Taste, or gustation, is the sensation that occurs when a substance in the mouth, a tastant, reacts chemically with receptors to send a signal to the brain. Taste is distinguished from flavor, a term that generally describes a broader experience, which includes gustation, olfaction, trigeminal nerve stimulation (texture, pain, temperature), and even sight and sound. There are five basic categories of taste: bitter, sweet, sour, salty, and umami (a Japanese word that loosely translates as “savory” in English). Other possible basic tastes, such as fatty acids, calcium, carbon dioxide, and even water, are being investigated.
Taste has evolved to help humans distinguish between nutritious and toxic foods. Foods with sugar have evolved to taste good because sugar is essential for survival. Umami tastes delicious because proteins are essential. Salt is an essential nutrient that must be consumed in a specific amount to maintain proper levels in the body; this is why a little bit of salt tastes good, but too much salt tastes bad. Sour appears to have both aversive and pleasant qualities that function to alert us when foods have spoiled or when plants are not yet ripe, but also to encourage the consumption of sour fruits that contain important vitamins and nutrients. Bitterness has evolved to be a generally aversive taste because most foods that taste bitter tend to be poisonous. However, the bitter molecules in many edible plants are toxic only in high concentrations and these edible plants contain anticarcinogenic nutrients. Thus, it makes sense that these edible plants taste pleasant to many people.

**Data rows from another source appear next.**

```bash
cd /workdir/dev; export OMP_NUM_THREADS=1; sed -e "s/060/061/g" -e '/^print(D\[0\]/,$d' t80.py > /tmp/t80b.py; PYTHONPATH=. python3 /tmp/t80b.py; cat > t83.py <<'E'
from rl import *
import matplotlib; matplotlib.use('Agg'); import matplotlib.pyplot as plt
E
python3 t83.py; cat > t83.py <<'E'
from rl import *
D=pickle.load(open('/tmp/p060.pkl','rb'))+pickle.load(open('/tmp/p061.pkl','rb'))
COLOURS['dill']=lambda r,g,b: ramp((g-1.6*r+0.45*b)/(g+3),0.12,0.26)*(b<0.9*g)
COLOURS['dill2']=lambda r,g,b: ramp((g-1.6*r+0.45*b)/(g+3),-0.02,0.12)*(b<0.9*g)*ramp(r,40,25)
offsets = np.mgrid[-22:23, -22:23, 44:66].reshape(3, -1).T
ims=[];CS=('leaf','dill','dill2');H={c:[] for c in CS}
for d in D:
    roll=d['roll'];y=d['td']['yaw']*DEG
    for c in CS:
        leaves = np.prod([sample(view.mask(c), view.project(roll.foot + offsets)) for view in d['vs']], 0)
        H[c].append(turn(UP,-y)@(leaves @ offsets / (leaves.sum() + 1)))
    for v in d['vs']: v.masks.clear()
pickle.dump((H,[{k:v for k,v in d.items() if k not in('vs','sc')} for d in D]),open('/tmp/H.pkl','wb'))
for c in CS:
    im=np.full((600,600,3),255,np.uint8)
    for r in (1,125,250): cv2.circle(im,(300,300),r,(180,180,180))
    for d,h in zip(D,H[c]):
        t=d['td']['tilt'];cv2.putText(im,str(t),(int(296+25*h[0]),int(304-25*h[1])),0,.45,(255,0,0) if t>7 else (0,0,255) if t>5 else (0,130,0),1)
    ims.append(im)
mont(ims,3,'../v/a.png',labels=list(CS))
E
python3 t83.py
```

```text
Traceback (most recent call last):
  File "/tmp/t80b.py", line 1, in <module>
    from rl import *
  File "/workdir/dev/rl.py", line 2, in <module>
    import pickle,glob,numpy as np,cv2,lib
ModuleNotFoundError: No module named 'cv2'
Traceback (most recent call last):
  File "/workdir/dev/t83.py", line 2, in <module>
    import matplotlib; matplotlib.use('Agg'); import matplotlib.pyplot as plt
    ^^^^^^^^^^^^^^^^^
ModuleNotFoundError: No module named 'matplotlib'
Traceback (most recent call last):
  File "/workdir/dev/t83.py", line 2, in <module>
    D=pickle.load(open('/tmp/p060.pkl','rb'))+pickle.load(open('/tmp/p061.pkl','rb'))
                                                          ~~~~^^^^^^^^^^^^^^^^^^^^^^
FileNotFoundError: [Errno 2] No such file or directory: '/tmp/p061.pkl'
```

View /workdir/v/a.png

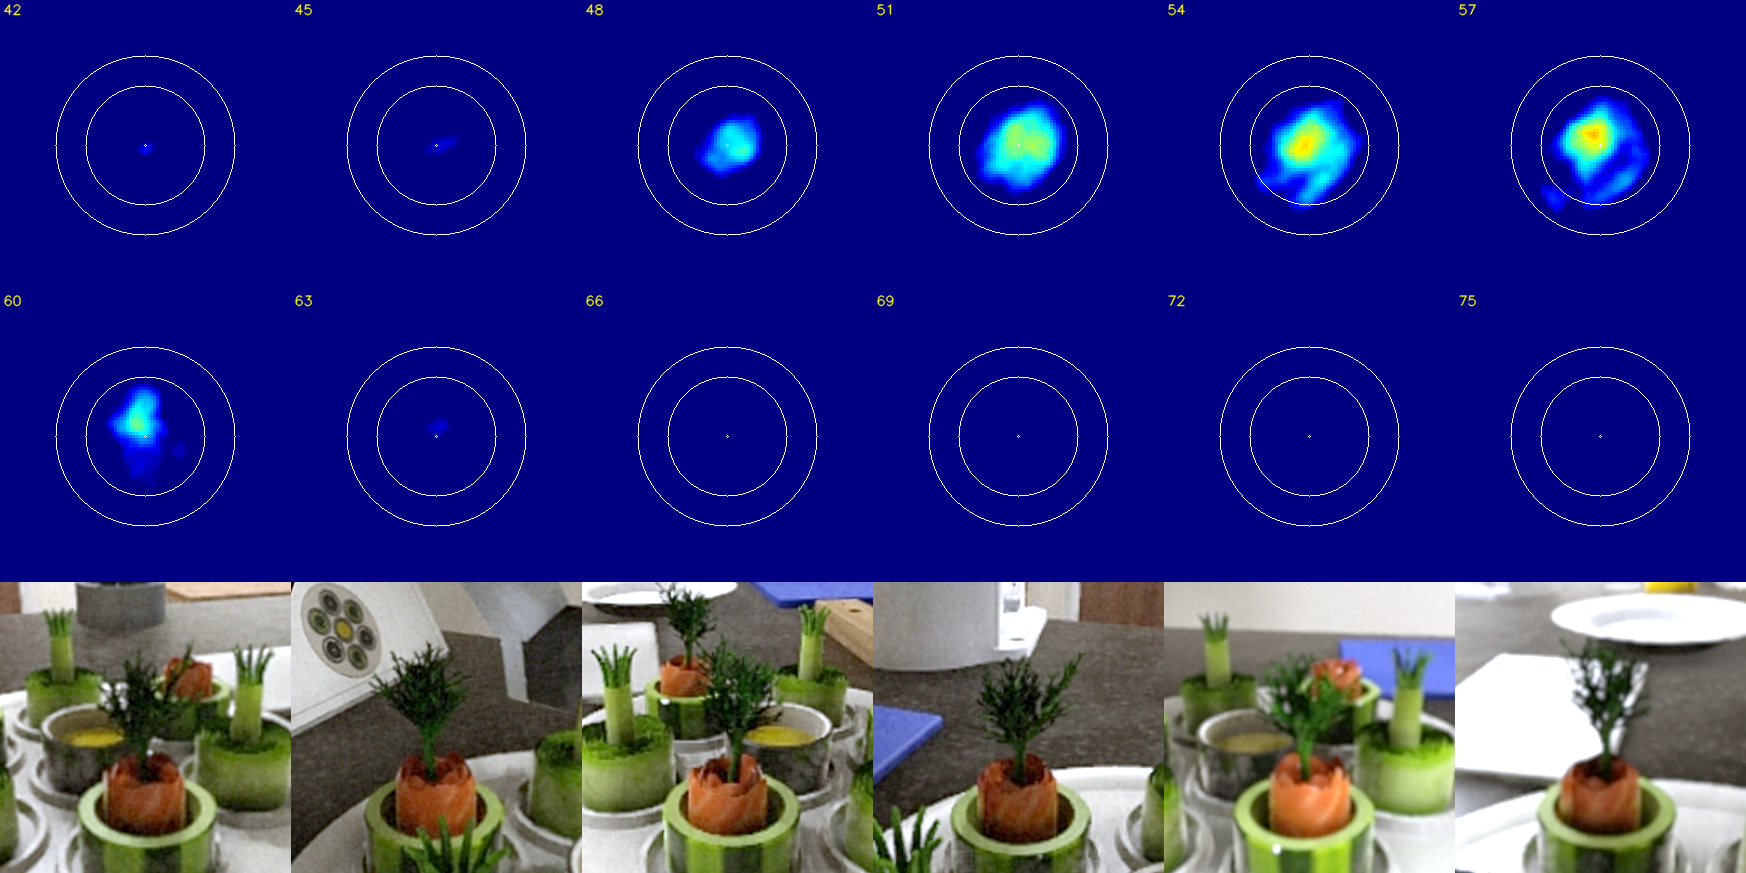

Taste stimulants are detected via taste organs, called taste buds, which are located in the mucosa of the tongue, soft palate, inner cheeks, pharynx, and epiglottis. It is important to note that taste buds are not the bumps on a person’s tongue; these are called papillae. Each person has about 3,000—10,000 taste buds, most of which are on the surface of the tongue (Bartoshuk & Snyder, 2013). Each taste bud is a cluster of 50—100 elongated epithelial cells arranged like the segments of an orange. The cells are renewed about every 12 days. They are divided into three main groups: Type I are support cells; Type II are the receptor cells, which contain the G protein—coupled receptors that bind sweet, bitter, and umami tastants; and Type III react to sour stimuli, which involve ion channels. Type III are also known as presynaptic cells because, unlike Type II, they have identifiable synapses with the nerve fiber and release neurotransmitters, such as serotonin and GABA (gamma-aminobutyric acid), onto the afferent nerve fiber. The mechanism that Type II cells use to excite the nerve fiber is unknown; however, it is speculated that ATP (adenosine triphosphate) acts as a transmitter. The cells that contain receptors for salty taste have not been clearly delineated.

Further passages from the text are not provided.